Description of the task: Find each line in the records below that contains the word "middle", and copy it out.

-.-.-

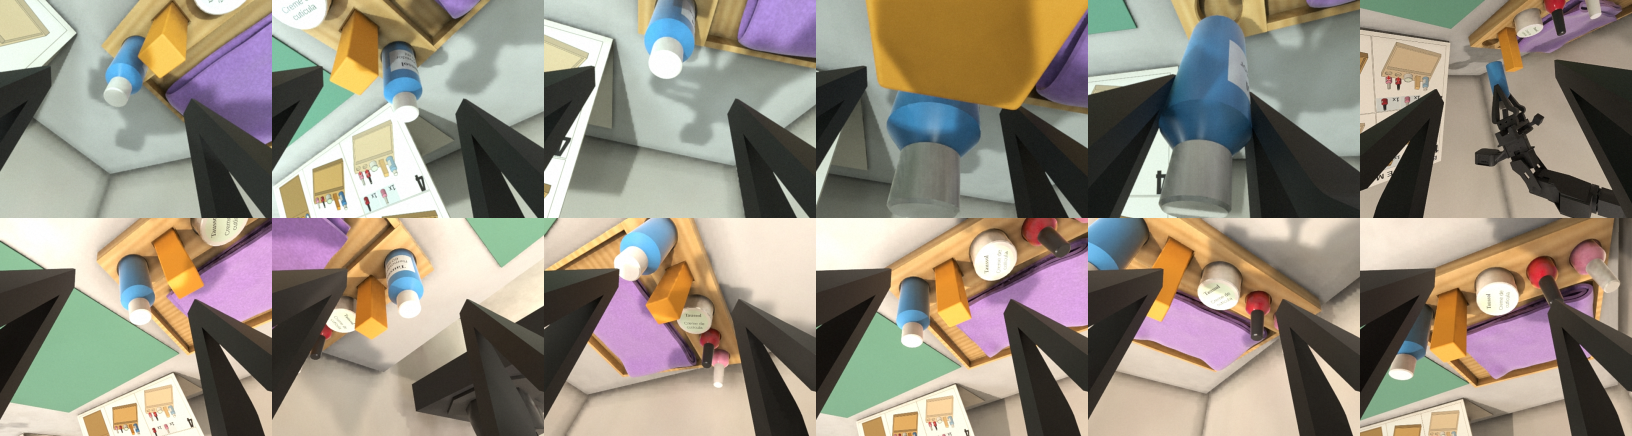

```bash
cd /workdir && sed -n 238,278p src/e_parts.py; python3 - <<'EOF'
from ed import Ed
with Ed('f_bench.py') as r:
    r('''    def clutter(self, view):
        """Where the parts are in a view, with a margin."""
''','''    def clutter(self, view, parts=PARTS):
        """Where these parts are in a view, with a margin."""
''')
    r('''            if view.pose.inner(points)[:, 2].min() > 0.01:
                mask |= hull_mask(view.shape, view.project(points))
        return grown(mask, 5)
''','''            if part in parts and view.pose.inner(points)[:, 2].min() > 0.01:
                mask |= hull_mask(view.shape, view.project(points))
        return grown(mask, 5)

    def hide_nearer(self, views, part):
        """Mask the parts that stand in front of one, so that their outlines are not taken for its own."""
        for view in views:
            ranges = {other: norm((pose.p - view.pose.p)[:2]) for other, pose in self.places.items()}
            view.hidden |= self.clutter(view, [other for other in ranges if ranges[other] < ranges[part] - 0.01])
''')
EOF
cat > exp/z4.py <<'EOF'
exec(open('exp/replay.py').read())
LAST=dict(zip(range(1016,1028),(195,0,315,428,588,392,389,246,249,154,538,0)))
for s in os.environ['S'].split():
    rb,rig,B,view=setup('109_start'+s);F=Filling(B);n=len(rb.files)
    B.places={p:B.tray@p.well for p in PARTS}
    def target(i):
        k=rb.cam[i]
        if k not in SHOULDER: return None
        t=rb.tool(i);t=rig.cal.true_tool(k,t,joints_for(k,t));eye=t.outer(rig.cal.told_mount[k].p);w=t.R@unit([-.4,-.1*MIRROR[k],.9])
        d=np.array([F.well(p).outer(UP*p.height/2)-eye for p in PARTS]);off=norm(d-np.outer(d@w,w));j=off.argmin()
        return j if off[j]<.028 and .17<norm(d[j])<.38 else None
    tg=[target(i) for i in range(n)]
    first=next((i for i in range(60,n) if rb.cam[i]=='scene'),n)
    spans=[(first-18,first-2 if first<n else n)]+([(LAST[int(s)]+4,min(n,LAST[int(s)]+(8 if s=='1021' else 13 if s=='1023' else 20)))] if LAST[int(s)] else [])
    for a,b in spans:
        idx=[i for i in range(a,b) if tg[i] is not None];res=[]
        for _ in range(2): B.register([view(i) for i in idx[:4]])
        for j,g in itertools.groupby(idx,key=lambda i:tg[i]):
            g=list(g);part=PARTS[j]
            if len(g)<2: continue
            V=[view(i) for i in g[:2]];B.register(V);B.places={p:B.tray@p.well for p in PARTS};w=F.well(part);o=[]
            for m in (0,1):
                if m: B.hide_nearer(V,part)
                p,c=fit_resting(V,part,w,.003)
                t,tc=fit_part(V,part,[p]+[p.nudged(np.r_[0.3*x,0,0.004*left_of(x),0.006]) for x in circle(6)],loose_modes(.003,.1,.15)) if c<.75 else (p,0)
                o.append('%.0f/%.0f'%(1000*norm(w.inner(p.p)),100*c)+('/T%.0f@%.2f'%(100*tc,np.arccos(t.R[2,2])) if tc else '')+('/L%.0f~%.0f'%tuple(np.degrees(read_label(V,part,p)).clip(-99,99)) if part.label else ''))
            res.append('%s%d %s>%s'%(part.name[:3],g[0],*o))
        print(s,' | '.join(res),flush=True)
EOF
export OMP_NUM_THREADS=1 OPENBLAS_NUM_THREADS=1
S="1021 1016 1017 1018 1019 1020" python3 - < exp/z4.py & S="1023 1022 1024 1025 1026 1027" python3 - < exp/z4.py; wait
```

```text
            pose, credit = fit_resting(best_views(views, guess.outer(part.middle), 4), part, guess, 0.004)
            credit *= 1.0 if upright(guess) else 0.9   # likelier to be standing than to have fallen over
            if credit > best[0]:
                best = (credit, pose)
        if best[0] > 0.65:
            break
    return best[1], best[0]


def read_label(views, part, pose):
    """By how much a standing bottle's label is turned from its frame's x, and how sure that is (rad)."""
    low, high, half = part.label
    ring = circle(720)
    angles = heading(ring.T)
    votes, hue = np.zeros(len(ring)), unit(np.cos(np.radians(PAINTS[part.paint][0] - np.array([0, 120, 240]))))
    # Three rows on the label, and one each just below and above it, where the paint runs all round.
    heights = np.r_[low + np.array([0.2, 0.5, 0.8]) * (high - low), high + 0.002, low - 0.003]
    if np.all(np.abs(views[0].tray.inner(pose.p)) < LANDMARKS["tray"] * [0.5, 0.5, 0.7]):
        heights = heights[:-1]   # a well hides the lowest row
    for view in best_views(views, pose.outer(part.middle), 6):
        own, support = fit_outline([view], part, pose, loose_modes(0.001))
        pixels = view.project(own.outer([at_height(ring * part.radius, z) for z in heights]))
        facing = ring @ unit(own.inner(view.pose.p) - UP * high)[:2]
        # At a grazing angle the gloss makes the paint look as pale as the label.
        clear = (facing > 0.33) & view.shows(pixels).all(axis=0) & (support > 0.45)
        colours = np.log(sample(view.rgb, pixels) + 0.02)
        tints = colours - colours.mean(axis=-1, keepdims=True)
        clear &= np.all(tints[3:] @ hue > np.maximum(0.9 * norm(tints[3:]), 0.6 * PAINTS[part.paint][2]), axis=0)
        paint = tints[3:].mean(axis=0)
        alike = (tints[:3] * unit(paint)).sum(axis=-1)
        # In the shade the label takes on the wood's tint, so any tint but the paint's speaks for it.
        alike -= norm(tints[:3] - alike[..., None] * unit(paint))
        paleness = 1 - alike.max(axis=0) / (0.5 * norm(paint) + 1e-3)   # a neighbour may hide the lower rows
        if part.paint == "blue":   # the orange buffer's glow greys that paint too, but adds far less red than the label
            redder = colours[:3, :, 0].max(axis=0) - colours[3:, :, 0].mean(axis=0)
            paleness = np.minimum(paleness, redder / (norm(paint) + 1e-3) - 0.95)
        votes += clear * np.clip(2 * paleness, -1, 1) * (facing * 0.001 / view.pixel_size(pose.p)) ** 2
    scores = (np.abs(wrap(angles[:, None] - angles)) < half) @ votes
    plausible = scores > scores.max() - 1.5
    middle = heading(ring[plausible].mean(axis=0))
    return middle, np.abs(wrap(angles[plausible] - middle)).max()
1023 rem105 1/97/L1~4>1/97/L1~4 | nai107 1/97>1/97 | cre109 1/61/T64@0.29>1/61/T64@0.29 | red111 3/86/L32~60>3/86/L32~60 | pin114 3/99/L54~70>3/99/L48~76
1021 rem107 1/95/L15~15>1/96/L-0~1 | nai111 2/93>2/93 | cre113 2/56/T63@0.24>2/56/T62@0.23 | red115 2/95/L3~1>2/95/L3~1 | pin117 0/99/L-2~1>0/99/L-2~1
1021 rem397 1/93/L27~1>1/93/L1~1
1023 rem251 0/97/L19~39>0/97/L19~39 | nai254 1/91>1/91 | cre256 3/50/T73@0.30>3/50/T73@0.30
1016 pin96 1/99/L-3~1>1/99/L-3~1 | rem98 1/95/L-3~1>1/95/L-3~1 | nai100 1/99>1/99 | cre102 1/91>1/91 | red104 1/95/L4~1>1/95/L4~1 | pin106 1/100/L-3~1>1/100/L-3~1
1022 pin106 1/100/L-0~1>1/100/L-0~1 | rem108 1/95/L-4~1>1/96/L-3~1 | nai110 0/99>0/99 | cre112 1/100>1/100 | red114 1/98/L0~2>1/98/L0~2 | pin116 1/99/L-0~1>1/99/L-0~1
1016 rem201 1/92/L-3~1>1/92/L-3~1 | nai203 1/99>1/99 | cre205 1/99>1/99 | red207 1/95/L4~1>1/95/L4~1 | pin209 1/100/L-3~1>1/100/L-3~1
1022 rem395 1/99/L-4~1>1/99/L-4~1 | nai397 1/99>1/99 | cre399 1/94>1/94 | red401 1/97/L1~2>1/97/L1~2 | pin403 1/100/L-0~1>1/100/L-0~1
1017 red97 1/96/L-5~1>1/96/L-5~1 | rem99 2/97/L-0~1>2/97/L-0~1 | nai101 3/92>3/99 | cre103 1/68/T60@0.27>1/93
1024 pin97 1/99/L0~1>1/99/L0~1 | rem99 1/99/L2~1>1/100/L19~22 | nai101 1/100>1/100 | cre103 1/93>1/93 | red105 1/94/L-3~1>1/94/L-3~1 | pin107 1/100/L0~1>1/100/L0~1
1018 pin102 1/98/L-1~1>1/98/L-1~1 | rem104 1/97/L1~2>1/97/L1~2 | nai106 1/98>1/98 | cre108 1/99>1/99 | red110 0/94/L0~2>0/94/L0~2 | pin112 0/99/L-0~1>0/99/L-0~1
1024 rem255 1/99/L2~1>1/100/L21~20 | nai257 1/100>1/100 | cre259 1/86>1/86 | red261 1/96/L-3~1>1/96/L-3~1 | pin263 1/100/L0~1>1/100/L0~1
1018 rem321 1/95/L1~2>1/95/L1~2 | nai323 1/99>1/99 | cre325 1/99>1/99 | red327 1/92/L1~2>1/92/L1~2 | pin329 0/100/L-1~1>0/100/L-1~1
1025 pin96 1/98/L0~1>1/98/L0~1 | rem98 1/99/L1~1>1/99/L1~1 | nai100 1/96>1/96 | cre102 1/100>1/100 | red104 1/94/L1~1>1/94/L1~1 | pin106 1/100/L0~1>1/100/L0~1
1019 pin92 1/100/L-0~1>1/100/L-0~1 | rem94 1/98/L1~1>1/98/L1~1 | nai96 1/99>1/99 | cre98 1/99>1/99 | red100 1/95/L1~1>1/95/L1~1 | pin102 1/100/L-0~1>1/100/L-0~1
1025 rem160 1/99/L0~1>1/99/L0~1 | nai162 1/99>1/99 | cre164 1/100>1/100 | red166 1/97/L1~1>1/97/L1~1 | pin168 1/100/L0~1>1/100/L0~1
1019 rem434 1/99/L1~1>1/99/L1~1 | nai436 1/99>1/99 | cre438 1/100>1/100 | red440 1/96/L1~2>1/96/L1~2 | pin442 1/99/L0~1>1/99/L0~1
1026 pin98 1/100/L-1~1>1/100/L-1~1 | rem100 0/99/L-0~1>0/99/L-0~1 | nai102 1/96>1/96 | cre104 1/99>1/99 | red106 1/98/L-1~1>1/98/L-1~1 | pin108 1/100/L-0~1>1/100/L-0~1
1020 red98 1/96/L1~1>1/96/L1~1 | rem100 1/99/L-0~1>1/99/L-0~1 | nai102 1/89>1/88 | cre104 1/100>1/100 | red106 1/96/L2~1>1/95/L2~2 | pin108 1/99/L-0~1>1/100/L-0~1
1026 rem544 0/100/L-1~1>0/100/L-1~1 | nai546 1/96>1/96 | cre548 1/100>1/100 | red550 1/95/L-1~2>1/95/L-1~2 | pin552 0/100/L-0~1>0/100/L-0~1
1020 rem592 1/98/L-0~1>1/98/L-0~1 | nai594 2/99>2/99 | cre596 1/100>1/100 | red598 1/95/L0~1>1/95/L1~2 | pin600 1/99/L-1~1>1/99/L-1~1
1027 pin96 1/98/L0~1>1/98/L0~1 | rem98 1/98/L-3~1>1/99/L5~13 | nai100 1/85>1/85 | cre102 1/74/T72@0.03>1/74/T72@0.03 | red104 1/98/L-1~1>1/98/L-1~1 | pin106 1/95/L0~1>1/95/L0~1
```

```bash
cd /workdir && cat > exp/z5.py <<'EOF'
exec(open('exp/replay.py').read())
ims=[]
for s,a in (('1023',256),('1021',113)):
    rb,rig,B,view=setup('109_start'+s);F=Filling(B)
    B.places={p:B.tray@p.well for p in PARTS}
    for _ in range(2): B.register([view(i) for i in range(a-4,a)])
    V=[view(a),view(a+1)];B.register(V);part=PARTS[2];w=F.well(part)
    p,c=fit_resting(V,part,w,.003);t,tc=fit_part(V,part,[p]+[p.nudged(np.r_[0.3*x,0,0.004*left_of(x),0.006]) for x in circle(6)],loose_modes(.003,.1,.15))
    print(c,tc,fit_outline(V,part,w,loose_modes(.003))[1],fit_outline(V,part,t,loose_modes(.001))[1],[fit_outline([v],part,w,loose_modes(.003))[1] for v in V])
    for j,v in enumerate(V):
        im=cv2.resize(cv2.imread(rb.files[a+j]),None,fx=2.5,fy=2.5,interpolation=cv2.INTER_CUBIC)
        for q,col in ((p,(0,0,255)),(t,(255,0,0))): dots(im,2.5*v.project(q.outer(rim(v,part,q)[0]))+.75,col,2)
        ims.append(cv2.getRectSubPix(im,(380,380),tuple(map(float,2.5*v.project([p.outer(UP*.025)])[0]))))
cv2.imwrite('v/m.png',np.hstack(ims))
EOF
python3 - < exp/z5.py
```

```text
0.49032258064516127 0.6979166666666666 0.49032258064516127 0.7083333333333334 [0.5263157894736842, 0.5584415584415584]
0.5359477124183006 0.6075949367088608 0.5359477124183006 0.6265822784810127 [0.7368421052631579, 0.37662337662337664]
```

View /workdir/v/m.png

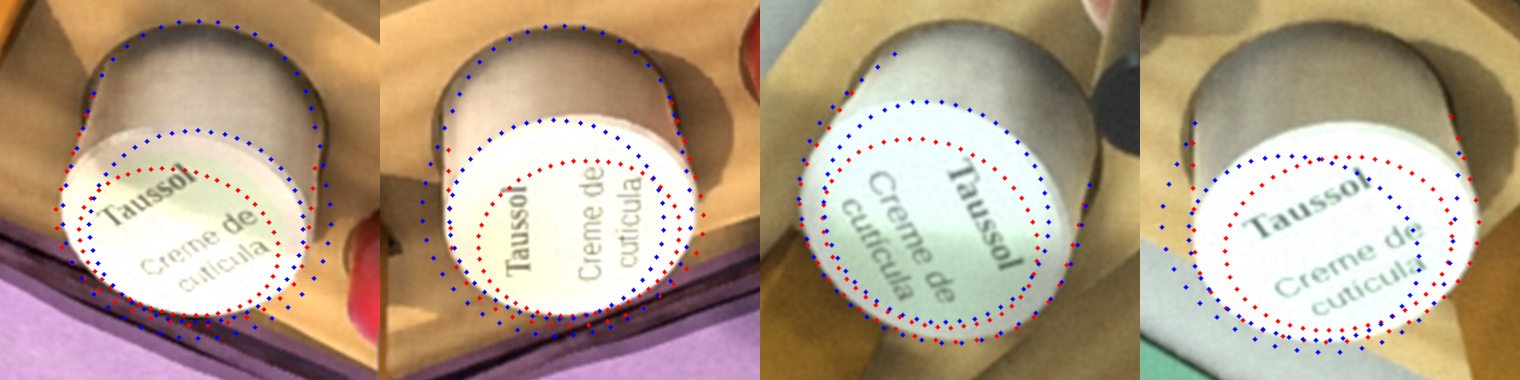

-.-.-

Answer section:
            pose, credit = fit_resting(best_views(views, guess.outer(part.middle), 4), part, guess, 0.004)
    for view in best_views(views, pose.outer(part.middle), 6):
    middle = heading(ring[plausible].mean(axis=0))
    return middle, np.abs(wrap(angles[plausible] - middle)).max()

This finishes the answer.